Thus, in the insulator 10 of the electronic component 100, the conductor patterns K1 and K2 are electrically connected to the second electrode 31b of the first outer electrode 31 and the fifth electrode 32b of the second outer electrode 32 via the via conductors V1 and V2.

When providing an inductor conductor pattern across a plurality of layers, if only the first electrode 31a or the fourth electrode 32a on the first main surface 11 is used, a via conductor needs to be provided across the plurality of layers, and it is necessary to reduce the cavity of the inductor L1 or increase the size of the electronic component without changing the cavity of the inductor L1. However, if electrodes are also provided on the first side surface 21 and the second side surface 22 of the insulator 10 in addition to the first electrode 31a and the fourth electrode 32a on the first main surface 11 as in the electronic component 100 according to Example Embodiment 1, the inductor conductor pattern can also be connected to the first side surface 21 and the second side surface 22 without using vias. As a result, in the electronic component 100, the conductor pattern can be provided as large as possible within the outer frame of the insulator 10. Further, since the first side surface 21 and the second side surface 22 are at the same potential, the inductor conductor pattern can be connected at two portions on the side surface. By configuring the side surface electrode in this way, the length of the conductor pattern can be easily adjusted, and the degree of freedom in the design of the conductor pattern can be improved.

Here, as described above, the second electrode 31b and the third electrode 31c are electrically connected to the first electrode 31a by a path along the outer periphery of the insulator 10. However, if the electrical connection between the first electrode 31a and the second electrode 31b or the third electrode 31c is broken due to a defect, problems such as a significant change in the electrical characteristics of the electronic component 100 may occur.

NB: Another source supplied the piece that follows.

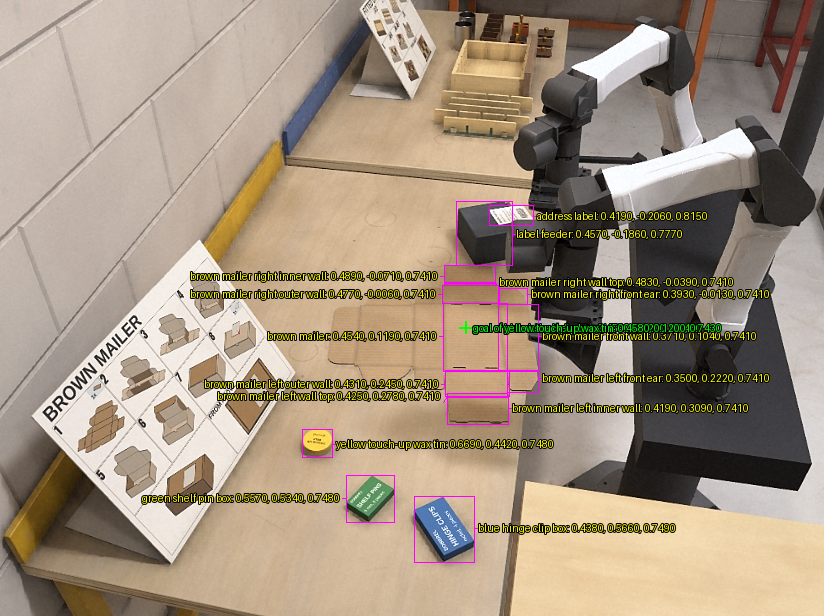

In view of this, the electronic component 100 according to Example Embodiment 1 further includes an internal conductor SL1 provided in the insulator 10 and electrically connecting the first electrode 31a and the second electrode 31b. While the internal conductor SL1 of the present example embodiment is a bypass conductor connecting the first electrode 31a and the second electrode 31b, the internal conductor SL1 does not have to be a bypass conductor as long as it is configured to electrically connect the first electrode 31a and the second electrode 31b.

Moreover, the electronic component 100 according to Example Embodiment 1 further includes an internal conductor SL2 provided in the insulator 10 and electrically connecting the fourth electrode 32a and the fifth electrode 32b. While the internal conductor SL2 of the present example embodiment is a bypass conductor connecting the fourth electrode 32a and the fifth electrode 32b, the internal conductor SL2 does not have to be a bypass conductor as long as it is configured to electrically connect the fourth electrode 32a and the fifth electrode 32b. Hereinafter, while the internal conductor SL1 will mainly be described with reference to FIGS. 4A and 4B and FIGS. 5A and 5B in addition to FIG. 3, the internal conductor SL2 defines and functions similarly to the internal conductor SL1.

FIGS. 4A and 4B and FIGS. 5A and 5B are cross-sectional views and equivalent circuit diagrams illustrating the electrical connection of the first outer electrode 31 of the electronic component 100 according to Example Embodiment 1. FIGS. 4A and 4B and FIGS. 5A and 5B are diagrams in which an A-A′ section of the electronic component 100 illustrated in FIG. 3 is viewed in the Y direction from the third side surface 23 side.

As illustrated in FIGS. 3 to 5B, the internal conductor SL1 is provided in the insulating substrate N3. The internal conductor SL1 is configured so as to extend from the substantial center portion of the short side direction (X direction) of the insulating substrate N3 to the second electrode 31b, in the vicinity of the second electrode 31b and the third electrode 31c on the third side surface 23 side. In addition, the internal conductor SL1 extends in the same direction (X direction) as a portion of the conductor pattern K2 of the inductor L1. In plan view of the internal conductor SL1 viewed from the second main surface 12 side, the internal conductor SL1 is provided in a position overlapping a portion of the conductor pattern K2 in the lamination direction (Z direction).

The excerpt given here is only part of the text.